No Evidence for Persistent/Progressive Kidney Disease After Non-Severe COVID-19

After non-severe COVID-19, a wide range of abnormal findings have been reported in patients, but little is known about kidney outcomes, according to Christian Schmidt-Lauber, PhD, and colleagues. To fill this knowledge gap, researchers aimed to assess relevant kidney outcomes after COVID-19 infection. They conducted a cross-sectional study of patients after non-severe COVID-19 (N=443) and matched controls without prior COVID-19 (N=1,328).

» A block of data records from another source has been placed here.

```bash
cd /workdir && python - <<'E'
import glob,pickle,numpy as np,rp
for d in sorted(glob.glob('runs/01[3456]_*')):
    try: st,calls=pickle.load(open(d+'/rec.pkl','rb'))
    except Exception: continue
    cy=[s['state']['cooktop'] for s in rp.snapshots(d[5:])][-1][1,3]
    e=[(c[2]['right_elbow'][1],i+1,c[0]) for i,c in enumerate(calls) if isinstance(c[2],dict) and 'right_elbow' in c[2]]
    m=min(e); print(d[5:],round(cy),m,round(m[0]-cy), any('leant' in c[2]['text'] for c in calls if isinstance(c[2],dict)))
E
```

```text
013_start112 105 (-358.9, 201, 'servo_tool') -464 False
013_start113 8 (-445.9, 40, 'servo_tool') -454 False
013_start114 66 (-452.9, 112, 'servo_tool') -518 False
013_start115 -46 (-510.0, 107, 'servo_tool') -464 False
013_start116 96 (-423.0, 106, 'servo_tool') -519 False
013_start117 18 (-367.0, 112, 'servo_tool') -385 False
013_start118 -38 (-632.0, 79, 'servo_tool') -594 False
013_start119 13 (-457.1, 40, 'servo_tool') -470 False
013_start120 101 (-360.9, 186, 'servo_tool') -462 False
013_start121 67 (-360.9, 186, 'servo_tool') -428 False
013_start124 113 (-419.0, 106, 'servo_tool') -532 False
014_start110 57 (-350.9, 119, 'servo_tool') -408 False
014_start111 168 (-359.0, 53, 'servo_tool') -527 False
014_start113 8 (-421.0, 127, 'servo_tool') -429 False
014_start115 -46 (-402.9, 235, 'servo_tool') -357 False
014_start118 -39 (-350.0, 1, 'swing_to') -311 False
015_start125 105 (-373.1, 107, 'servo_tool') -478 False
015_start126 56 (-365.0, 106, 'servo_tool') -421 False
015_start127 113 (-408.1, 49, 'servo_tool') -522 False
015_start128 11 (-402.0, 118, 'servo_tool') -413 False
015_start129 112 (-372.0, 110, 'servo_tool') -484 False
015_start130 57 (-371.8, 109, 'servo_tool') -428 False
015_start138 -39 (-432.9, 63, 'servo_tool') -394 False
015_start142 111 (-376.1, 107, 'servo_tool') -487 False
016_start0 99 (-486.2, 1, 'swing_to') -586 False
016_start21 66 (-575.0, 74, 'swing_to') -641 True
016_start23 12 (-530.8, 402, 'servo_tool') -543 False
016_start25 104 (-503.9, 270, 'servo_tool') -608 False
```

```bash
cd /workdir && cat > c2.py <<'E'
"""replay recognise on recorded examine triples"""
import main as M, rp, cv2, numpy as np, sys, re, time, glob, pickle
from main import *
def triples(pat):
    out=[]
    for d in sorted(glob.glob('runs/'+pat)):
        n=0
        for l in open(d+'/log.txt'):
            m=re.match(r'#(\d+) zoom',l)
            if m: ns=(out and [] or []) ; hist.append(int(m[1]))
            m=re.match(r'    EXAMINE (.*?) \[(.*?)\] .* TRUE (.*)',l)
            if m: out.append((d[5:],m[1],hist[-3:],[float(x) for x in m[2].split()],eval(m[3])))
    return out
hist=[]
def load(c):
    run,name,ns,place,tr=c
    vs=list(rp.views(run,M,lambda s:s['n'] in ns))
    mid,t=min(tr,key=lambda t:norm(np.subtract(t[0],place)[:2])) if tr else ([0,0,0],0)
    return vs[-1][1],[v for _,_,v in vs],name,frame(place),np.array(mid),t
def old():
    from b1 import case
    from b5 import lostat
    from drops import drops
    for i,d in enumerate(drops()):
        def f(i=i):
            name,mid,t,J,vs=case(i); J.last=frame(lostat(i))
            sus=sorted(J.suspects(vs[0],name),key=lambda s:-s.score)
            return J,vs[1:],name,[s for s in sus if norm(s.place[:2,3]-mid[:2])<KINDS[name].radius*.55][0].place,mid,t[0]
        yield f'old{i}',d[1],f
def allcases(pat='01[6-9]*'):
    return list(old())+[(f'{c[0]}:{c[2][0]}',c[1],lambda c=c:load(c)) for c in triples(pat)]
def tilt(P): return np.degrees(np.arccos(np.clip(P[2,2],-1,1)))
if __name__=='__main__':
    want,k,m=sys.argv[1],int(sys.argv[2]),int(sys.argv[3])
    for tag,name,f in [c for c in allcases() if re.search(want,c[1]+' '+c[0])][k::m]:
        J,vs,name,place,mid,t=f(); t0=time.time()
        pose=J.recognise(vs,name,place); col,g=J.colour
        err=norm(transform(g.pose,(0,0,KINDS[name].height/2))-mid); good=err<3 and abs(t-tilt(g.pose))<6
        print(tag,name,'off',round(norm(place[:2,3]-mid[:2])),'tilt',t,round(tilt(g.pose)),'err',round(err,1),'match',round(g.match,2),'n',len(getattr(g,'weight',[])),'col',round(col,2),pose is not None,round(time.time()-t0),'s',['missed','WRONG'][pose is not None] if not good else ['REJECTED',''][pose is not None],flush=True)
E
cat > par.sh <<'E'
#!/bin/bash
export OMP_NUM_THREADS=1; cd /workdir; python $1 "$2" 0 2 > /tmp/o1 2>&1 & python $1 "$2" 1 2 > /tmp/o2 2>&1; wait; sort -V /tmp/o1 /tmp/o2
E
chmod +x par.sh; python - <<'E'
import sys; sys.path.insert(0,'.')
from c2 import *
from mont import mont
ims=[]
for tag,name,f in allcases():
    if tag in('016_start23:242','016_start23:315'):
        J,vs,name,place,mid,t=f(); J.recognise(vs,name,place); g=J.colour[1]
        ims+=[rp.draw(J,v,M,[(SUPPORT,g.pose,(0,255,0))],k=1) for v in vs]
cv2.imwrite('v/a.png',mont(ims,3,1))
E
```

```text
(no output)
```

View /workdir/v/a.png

During the COVID-19 pandemic, the study recruited patients at least 4 months after a PCR test for SARS-CoV-2 infection. Patients aged 45-74 were matched by sex, age, and education. Albumin, eGFR, albuminuria, hematuria, pyuria, and Dickkopf-related protein 3 were the main outcomes. A median 9 months after SARS-CoV-2 infection, researchers observed that most patients had mild COVID-19; just 31 were hospitalized and none were treated in an ICU. Compared with the non-COVID-19 cohort, the risk for CKD, defined by an eGFR of less than 60 mL/ min/1.73m2 (OR, 0.9) or severely increased albuminuria (OR, 0.79), was not increased in the COVID-19 cohort. In early CKD stages, this also applied. In post-COVID patients, however, mean eGFR was mildly lower, even after adjusting for known risk factors (adjusted P=0.032). “We found no elevation of hematuria, pyuria, and proteinuria
for the post-COVID cohort, suggesting no systematic ongoing kidney involvement,” the study authors wrote.

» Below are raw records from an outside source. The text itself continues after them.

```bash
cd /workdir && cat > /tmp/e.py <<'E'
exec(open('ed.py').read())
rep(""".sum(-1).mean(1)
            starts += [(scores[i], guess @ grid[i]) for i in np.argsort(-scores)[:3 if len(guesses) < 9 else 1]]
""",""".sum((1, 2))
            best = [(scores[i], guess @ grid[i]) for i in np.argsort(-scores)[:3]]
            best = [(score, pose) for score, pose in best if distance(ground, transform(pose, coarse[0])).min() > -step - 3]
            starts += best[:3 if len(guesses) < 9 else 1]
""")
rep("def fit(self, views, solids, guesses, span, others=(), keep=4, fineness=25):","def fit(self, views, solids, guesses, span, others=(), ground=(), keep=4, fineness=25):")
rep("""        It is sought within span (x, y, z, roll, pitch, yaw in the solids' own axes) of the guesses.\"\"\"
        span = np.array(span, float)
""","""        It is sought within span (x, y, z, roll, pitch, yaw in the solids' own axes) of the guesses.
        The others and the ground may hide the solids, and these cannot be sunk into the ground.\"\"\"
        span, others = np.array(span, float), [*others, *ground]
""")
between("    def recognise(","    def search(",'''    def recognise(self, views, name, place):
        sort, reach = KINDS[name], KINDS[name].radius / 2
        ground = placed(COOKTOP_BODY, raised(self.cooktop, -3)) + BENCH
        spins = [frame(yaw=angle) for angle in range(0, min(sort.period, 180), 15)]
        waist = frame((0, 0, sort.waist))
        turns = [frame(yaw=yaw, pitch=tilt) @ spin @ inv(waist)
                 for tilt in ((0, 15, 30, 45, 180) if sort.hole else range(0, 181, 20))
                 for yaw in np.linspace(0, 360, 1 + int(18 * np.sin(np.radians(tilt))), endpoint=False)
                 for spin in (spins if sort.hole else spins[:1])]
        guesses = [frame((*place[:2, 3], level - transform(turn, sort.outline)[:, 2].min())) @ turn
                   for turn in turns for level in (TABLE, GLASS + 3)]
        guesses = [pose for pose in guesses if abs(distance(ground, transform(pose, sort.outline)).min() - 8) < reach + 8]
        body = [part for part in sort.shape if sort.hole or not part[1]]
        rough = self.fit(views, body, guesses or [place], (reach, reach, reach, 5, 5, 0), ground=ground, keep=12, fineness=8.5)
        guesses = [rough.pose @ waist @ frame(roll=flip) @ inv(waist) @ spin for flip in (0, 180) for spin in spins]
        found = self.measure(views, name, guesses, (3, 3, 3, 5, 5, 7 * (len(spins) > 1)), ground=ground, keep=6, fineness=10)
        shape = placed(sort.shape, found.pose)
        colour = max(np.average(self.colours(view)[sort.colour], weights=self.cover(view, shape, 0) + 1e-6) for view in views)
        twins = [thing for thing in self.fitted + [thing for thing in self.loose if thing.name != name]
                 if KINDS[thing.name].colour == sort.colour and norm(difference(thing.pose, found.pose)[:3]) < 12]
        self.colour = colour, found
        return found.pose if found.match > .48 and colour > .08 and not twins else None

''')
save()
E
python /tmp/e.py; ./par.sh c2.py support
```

Hyponatremia Linked With Probable Dementia & All-Cause Mortality

Although severe hyponatremia (hypoNa) requiring treatment with hypertonic saline has been linked with probable dementia (PD), it is unknown if mild hyponatremia raises the risk for mild cognitive impairment (MCI)/PD, according to Amara Sarwal, MD. Dr. Sarwal and colleagues conducted the Systolic Blood Pressure Intervention Trial (SPRINT) MIND study (N=8,561) to examine the impact of intensive systolic blood pressure (SBP) control (goal, <120 mmHg) versus standard SBP control (goal, <140 mmHg) on risk for adjudicated MCI/PD. In this post-hoc
secondary analysis, researchers included 8,541 SPRINT-MIND participants with baseline serum sodium (Na) greater than 130 meq/L and Non missing baseline and 6-month (6m) serum Na. Incident hypoNa was defined as a serum Na of less than 130 mmol/L at 6m and related incident hypoNa with time to MCI alone, PD alone, a composite of MCI/PD and all-cause mortality (ACM) in separate Cox regression models adjusted for the SBP intervention, gender, age, race, BMI, eGFR, smoking, cardiovascular disease, and congestive heart failure. A total of 129 (1.5%) participants developed incident hyponatremia at 6m with a mean serum sodium of 127±3 meq/L. Those with incident hyponatremia were mostly women, older, and Black, had lower BMI, were treated with thiazide diuretics, and assigned to an intensive SBP arm compared with those without incident hyponatremia. There were 324 ACM, 1,254 MCI, 1,485 MCI/PD, and 324 PD events.